TRESPASS ON THE CASE for negligence. Heard on exception of defendant and sustained.
McElroy Fallon, for plaintiff.
Edwin C. Markel, of Philadelphia, Quinn, Kernan Quinn, for defendant.
Action for negligence. Heard on exceptions of defendant to refusal of trial court to direct a verdict in its favor.
Plaintiff's automobile and defendant's automobile truck driven by one Brady, an employee of defendant, collided at the corner of Burgess and Cranston streets, in Providence, on Saturday, January 27, 1923, at 11 p.m.
Apart from evidence relating to damages to plaintiff's car the only testimony in the case came from plaintiff and her husband on the one side, and on the other from Brady, who had ceased to work for defendant at the time of the trial, and defendant's superintendent of trucks, Mr. Heck. There was evidence that at the time of the accident three men were riding on defendant's truck. Brady admitted the presence of only one, a young man named Gaskey. Plaintiff and her husband testified that there were "three baskets of groceries and some empty baskets" in the truck and Brady denied the presence of any groceries. Both witnesses for defendant admitted that "special" orders were sometimes sent out for delivery after ten p.m., prior to which time Brady usually completed his route. The testimony of Brady and of Heck, however, was that no groceries were being delivered as "specials" on the night in question. The jury found for the plaintiff in the sum of $198.30. If liable defendant finds no fault with the verdict.
Defendant was not liable unless at the time of the accident Brady was acting within the scope of his employment. Colwell v. AEtna Bottle Stopper Co., 33 R.I. 531; Northup v. Robinson, 33 R.I. 496; Landry v. Richmond, 45 R.I. 504, at 509. At the close of defendant's evidence it moved that a verdict be directed in its favor on the ground that there was no evidence to warrant the jury in finding that Brady at the time of the accident was engaged upon defendant's business. Archie v. Hudson-Essex Co., 45 R.I. 109. The trial court deeming the present case distinguishable denied the motion and our question is whether there was any evidence of agency or from which agency could be inferred.

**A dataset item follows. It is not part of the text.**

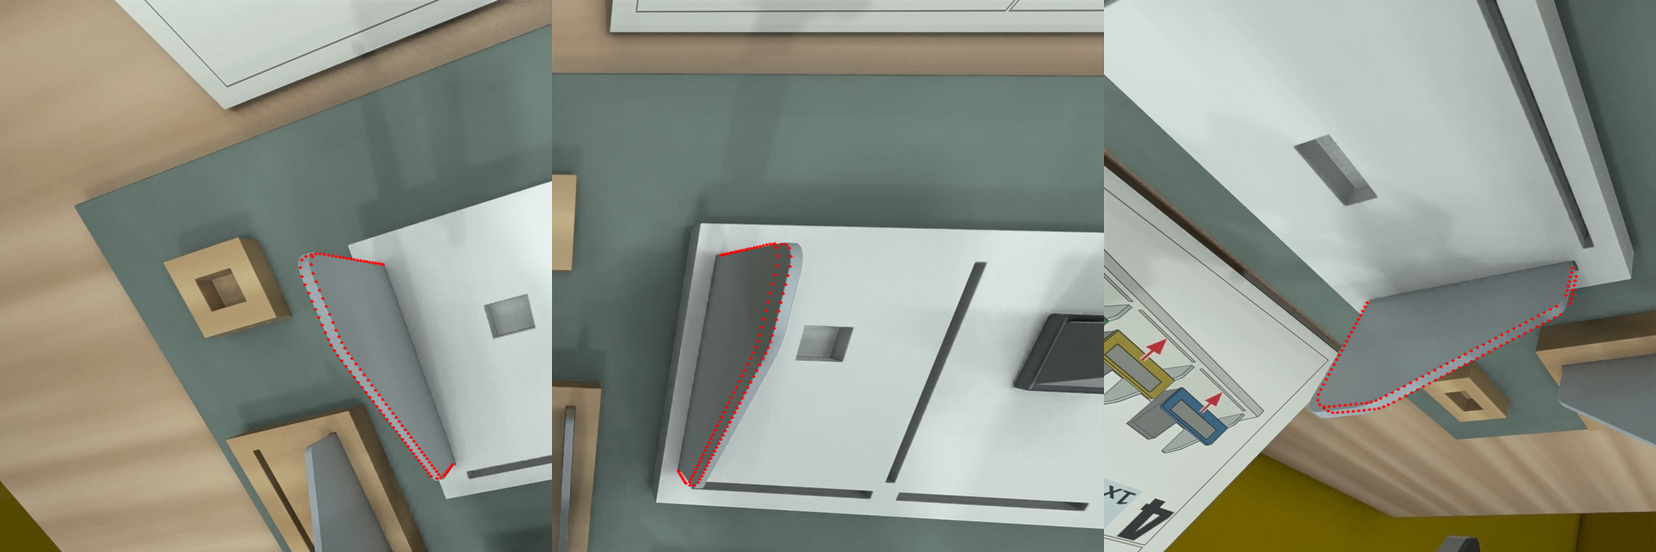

The duty of establishing her case, including proof that at the time of the accident Brady was acting within the scope of his employment at all times rested upon plaintiff. Giblin v. Dudley Hardware Co., 44 R.I. 371. This court there held, following Berger v. Watjen, 106 A. 740 (R.I.) and Burns v. Brightman, 44 R.I. 316, that when plaintiff had proved ownership of car by defendant and operation by his employee, a prima facie presumption arose that the latter was engaged upon defendant's business at the time of the accident. This presumption, however, is operative only in the absence of any evidence for defendant. It is not one from which an inference of fact may logically be deduced. It is merely a rule of law. Thayer, Preliminary Treatise on Evidence, page 539, at 545, says: "It merely applies or attaches to the circumstances when proved and is not deduced from them." Instead of being evidence of the fact of agency, the presumption furnishes plaintiff an excuse for failing to offer evidence thereof. Agency is an assumption employed to promote justice between litigants in the absence of evidence to the contrary. The consequences of the presumption are merely procedural. When met by defendant's testimony that the truck was not being operated upon the business of defendant but was being used by the driver upon an errand of his own, no assumption of agency was warranted merely from ownership and operation. The presumption had become inoperative and of no more force than as if it never had existed. Thereafter plaintiff to succeed was bound either to discredit defendant's evidence or to produce evidence of agency or evidence from which it could be inferred logically. Archie v. Hudson-Essex Co., supra; Colangelo v. Colangelo, 46 R.I. 138. Failure to do so on the plaintiff's part would require the direction of a verdict for defendant.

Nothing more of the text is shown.